Constraints on precipitation-limited hot haloes from massive galaxies to galaxy clusters

Abstract

ABSTRACT We present constraints on a simple analytical model for hot diffuse halo gas, derived from a fit spanning two orders of magnitude in halo mass ($M_{500} \sim 10^{12.5}\!-\!10^{14.5} \, \mathrm{M}_{\odot }$). The model is motivated by the observed prevalence of a precipitation limit, and its main free parameter is the central ratio of gas cooling time-scale to free-fall time-scale (tcool/tff). We use integrated X-ray and thermal Sunyaev–Zel’dovich observations of the environments around massive galaxies, galaxy groups, and clusters, averaged in halo mass bins, and obtain the best-fitting model parameters.

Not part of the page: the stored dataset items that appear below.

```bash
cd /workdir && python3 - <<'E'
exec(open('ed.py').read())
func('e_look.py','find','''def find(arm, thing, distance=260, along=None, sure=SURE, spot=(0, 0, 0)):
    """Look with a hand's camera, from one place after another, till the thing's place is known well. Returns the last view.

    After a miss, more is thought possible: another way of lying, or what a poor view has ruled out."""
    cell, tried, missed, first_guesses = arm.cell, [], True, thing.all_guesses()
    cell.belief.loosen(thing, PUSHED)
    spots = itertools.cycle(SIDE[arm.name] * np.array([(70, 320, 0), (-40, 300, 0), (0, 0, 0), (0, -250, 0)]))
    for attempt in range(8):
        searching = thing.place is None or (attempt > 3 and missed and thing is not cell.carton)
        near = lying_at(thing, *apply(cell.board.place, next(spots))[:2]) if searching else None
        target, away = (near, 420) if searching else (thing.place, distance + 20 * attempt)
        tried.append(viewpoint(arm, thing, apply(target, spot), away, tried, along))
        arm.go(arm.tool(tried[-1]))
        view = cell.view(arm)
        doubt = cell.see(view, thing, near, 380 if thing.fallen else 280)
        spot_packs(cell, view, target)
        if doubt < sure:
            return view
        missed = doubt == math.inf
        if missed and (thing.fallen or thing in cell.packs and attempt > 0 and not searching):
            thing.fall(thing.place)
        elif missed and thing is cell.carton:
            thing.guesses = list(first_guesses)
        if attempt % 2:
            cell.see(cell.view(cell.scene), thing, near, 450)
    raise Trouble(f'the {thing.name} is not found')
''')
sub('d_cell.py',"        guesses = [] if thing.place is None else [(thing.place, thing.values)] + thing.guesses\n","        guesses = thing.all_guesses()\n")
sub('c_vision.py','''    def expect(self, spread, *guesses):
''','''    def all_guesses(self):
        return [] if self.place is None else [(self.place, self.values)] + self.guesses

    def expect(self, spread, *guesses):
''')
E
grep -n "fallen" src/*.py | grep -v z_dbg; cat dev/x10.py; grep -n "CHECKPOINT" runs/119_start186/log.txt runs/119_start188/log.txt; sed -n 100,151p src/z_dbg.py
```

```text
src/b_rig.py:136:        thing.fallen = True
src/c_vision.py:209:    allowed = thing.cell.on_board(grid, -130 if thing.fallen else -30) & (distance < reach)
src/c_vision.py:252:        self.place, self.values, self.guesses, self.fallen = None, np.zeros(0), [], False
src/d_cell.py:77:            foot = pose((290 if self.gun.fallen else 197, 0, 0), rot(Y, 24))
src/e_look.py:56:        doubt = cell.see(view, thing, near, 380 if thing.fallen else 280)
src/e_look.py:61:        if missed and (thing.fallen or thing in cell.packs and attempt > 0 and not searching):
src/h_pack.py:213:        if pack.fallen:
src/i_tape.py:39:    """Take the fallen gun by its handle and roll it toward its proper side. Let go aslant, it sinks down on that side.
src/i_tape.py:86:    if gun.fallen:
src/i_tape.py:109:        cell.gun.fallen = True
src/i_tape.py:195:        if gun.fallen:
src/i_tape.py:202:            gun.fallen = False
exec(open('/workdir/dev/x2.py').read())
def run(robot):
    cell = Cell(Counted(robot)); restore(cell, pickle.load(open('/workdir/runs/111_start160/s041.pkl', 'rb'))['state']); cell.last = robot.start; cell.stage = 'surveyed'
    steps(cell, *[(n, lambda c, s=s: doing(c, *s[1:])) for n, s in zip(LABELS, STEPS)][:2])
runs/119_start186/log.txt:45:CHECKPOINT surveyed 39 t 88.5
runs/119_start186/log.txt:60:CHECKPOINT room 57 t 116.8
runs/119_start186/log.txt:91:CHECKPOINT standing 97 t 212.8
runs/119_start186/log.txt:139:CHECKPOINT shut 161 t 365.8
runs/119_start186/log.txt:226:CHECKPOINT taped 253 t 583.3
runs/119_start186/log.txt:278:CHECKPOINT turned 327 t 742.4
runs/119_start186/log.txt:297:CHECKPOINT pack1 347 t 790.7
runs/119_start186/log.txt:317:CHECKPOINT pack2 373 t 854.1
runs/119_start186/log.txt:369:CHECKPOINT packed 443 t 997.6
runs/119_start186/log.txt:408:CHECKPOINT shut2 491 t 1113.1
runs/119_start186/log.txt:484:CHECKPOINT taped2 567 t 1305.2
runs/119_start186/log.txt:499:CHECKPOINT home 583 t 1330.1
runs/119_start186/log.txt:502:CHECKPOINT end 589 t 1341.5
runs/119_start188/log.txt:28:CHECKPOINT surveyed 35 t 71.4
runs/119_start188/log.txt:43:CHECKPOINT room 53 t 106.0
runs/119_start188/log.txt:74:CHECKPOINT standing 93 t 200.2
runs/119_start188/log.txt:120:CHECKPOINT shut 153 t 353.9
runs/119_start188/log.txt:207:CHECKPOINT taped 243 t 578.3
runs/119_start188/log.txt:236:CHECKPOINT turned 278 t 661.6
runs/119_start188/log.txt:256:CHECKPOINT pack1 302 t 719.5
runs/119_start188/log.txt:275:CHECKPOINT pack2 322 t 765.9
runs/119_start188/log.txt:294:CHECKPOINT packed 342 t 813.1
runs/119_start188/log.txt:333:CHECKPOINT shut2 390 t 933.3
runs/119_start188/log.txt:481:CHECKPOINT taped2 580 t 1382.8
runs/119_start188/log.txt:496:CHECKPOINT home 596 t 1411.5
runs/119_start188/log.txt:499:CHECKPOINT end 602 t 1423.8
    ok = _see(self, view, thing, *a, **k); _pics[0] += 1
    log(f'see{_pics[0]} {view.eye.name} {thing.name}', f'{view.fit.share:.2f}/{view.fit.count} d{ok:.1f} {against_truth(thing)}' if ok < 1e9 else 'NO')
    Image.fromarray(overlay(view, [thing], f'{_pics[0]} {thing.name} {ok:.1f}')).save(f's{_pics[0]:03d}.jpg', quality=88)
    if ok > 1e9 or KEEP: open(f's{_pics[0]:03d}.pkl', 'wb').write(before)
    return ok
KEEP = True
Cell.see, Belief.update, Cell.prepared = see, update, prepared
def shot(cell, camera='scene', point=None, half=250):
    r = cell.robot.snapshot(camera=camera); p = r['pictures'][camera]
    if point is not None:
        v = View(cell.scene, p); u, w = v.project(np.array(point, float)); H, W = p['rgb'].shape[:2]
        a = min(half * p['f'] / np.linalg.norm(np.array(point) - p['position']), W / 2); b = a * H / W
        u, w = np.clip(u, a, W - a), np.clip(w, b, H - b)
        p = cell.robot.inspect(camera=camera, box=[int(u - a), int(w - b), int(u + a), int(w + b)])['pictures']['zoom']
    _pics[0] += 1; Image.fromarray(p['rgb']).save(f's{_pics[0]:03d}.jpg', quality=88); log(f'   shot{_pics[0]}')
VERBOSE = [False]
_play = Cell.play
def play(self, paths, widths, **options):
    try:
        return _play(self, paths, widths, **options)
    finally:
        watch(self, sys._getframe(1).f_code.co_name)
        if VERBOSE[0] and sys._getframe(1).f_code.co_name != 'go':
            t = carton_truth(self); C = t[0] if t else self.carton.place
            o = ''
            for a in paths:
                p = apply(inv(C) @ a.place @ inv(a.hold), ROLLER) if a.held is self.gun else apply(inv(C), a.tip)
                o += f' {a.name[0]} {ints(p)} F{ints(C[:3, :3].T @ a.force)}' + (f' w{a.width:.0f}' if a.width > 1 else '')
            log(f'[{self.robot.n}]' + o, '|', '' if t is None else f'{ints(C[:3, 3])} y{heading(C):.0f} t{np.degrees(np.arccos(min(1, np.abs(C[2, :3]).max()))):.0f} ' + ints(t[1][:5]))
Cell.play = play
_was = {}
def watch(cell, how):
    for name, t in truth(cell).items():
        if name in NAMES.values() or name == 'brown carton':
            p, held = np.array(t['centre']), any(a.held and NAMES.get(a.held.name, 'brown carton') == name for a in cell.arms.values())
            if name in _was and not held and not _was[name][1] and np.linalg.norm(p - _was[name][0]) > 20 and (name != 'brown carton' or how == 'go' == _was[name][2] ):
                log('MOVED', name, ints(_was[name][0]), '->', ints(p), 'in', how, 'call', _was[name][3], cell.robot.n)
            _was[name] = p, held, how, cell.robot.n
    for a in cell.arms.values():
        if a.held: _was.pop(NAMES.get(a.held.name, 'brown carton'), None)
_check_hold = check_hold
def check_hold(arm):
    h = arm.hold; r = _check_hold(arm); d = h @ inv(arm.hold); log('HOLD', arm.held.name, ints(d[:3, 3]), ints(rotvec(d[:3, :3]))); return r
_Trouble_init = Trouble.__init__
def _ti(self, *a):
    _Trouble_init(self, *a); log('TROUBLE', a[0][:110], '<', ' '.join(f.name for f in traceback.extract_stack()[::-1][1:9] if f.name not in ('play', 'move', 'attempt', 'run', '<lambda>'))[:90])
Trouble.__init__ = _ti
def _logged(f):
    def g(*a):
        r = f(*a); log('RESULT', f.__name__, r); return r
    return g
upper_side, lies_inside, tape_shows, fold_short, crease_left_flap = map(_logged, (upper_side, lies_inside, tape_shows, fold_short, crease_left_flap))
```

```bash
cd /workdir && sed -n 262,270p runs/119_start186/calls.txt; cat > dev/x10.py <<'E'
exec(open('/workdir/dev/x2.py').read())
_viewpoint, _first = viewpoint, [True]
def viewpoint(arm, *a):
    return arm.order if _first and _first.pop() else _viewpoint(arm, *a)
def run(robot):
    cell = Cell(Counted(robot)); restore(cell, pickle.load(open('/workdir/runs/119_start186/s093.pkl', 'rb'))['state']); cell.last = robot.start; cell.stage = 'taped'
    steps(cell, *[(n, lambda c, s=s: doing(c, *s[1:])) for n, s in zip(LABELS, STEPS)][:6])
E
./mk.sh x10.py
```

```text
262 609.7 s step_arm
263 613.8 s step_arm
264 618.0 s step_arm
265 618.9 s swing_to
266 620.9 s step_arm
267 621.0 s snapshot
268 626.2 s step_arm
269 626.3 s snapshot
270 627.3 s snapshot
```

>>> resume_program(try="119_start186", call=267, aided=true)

We find tcool/tff ∼ 50–110, depending on the model extrapolation beyond the halo virial radius and possibly on biases present in the data sets used in the fitting analysis. The model adequately describes the entire mass range, except for intermediate mass haloes ($M_{500} \sim 10^{13.5} \, \mathrm{M}_{\odot }$) that systematically fall below the model predictions. However, the best fits for tcool/tff substantially exceed the values typically derived from X-ray observations of individual systems (tcool/tff ∼ 10–30). We consider several explanations for those discrepancies, including X-ray selection biases and a potential anticorrelation between X-ray luminosity and the central galaxy’s stellar mass.